This example shows how to generate EtherCAT® network information (ENI) files to use in Simulink® Real-Time™ with EtherCAT devices.

The example shows the generation process steps in EtherCAT Configurator and the process steps in the TwinCAT® XAE plugin for Microsoft® Visual Studio®.

The hardware connections are:

  • EK1100 -- EtherCAT coupler

  • EL3062 -- EtherCAT terminal

  • EL4002 -- EtherCAT terminal

  • EL9011 -- Bus End terminal

The EK1100 coupler connects EtherCAT with the EtherCAT terminals (ELxxxx). One station consists of an EK1100 coupler, any number of EtherCAT terminals, and a bus end terminal.

To provide power connections, connect the 24 V and 0 V terminals of the EK1100 to a 24 V regulated power supply (RPS) +Ve and -Ve terminals.

The EL3062 analog input terminal processes signals in the range of [-10, 10] V.

The EL4002 analog output terminal generates signals in the range of [0, 10] V.

To configure the EtherCAT network, connect the EtherCAT devices to the development computer on which the EtherCAT configurator is running. This connection permits scanning and discovery of the EtherCAT devices. After the configurator generates the XML file, you can reconnect the EtherCAT devices to the target computer. This diagram shows the suggested connections.

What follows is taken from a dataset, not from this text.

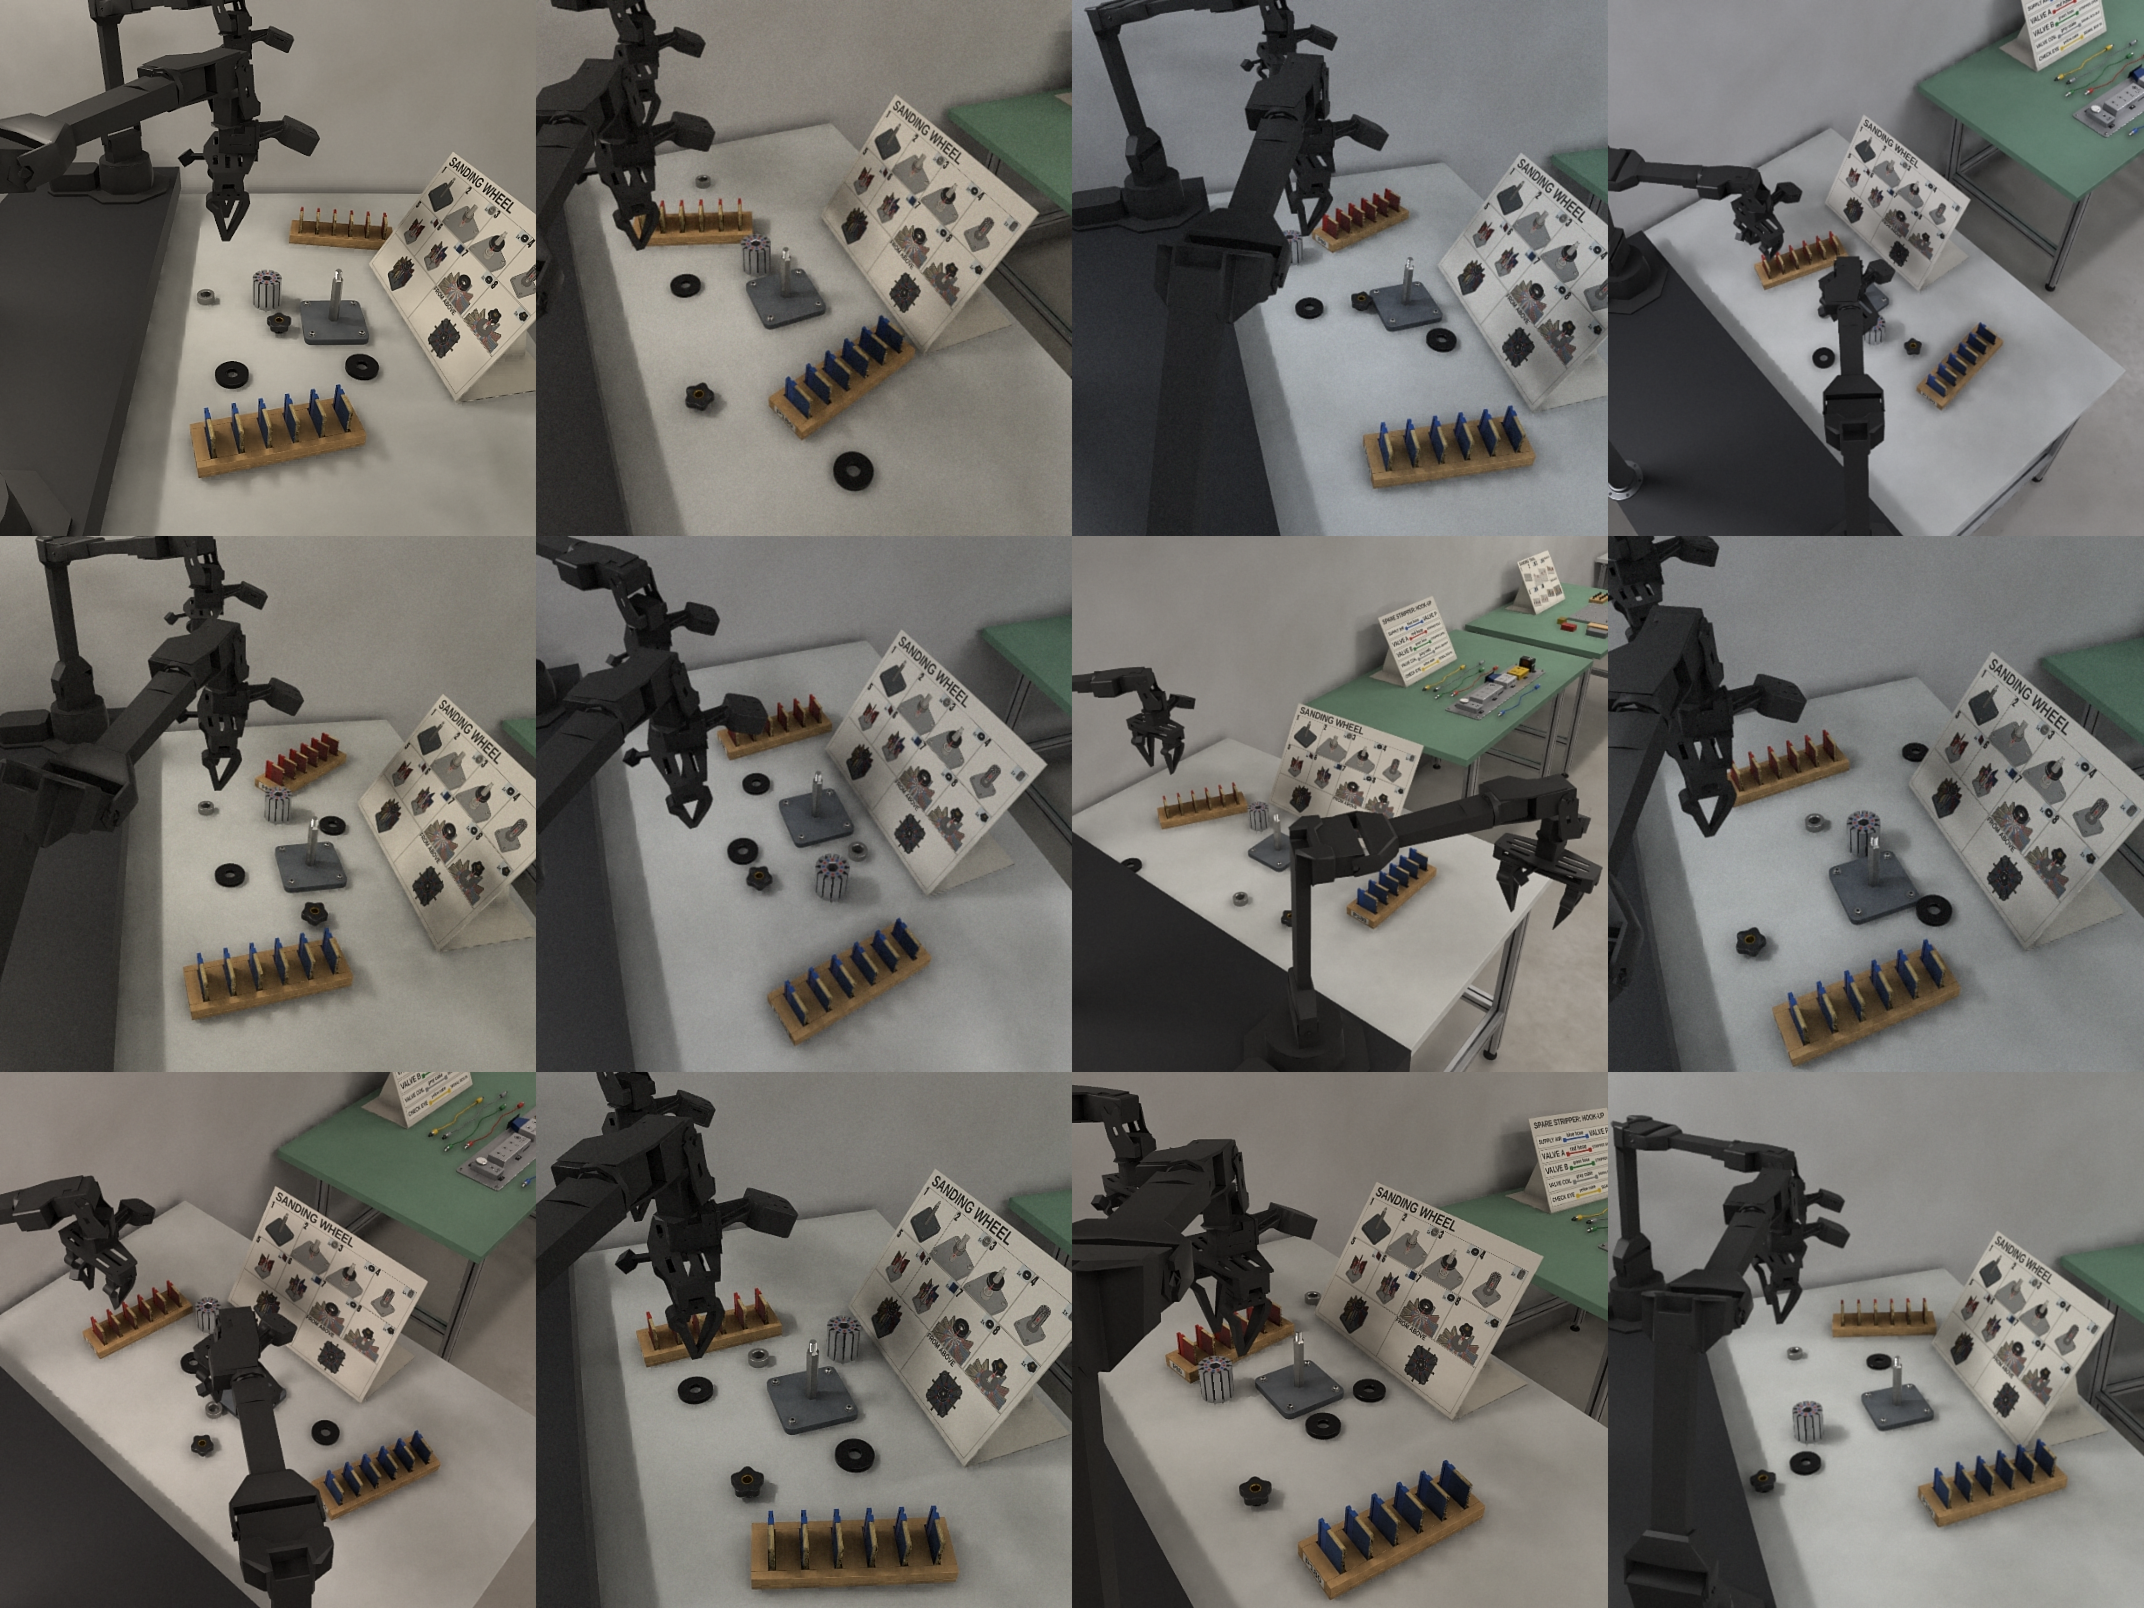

Install TwinCAT 3.1 XAE and Run Microsoft Visual Studio with TwinCAT

The latest version of TwinCAT is the 3.x version and that is the preferred configuration tool.

The XAE sub version does not contain the full run time engine that runs on Windows®. This is available free of charge from the Beckhoff® web site. For use with Simulink Real-Time, you do not need the run time engine because you are using the run time implementation on the target. The full version with run time engine requires the purchase of a license from Beckhoff.

The TwinCAT 3.1 software requires a supported version of Microsoft Visual Studio to be installed. TwinCAT 3.1 uses the MSVC GUI integration and does not have a GUI by itself. The versions of MSVC with which a given version of TwinCAT works are discussed in the TwinCAT documentation. Installation finds supported MSVC versions on your machine and installs to them.

To install the TwinCAT 3.1 XAE:

  1. Go to www.beckhoff.com and select Download.

  2. Select TwinCAT 3 and download the setup.

  3. Install TwinCAT 3.

  4. Start Microsoft Visual Studio.

  5. From the TwinCAT menu, select Show Realtime Ethernet Compatible Devices.

  6. Select the Ethernet adapter for your EtherCAT device, then select Install.

Because TwinCAT installs an Ethernet filter inline with the Ethernet port you have selected, it is good practice to add an extra Ethernet port to use exclusively with EtherCAT to avoid any possible problem the filter can cause when sharing the Simulink Real-Time host-target communication port with TwinCAT.

All EtherCAT configuration programs use EtherCAT Slave Information (ESI) files to describe the slaves that are found on the network. These Beckhoff configuration programs come prepopulated with mostly Beckhoff devices. To correctly configure an EtherCAT network with devices from other manufacturers, you may need to get the correct ESI file from the device manufacturer web site. If you do not have an ESI file for a slave on your network, the scan process does not populate the Solution Explorer with the correct name of the device and the read and write variables are not correct.

To create a new TwinCAT project in Visual Studio:

  1. Start Visual Studio. Go to File > New > Project.

  2. Under Installed, select TwinCAT Projects and click OK.

  3. Verify whether the project has been created successfully in the status bar of Microsoft Visual Studio.

  4. Enter your license if this instance is the first time that you are using TwinCAT and you installed the full version. If you are using TwinCAT in evaluation mode, fill in the Captcha.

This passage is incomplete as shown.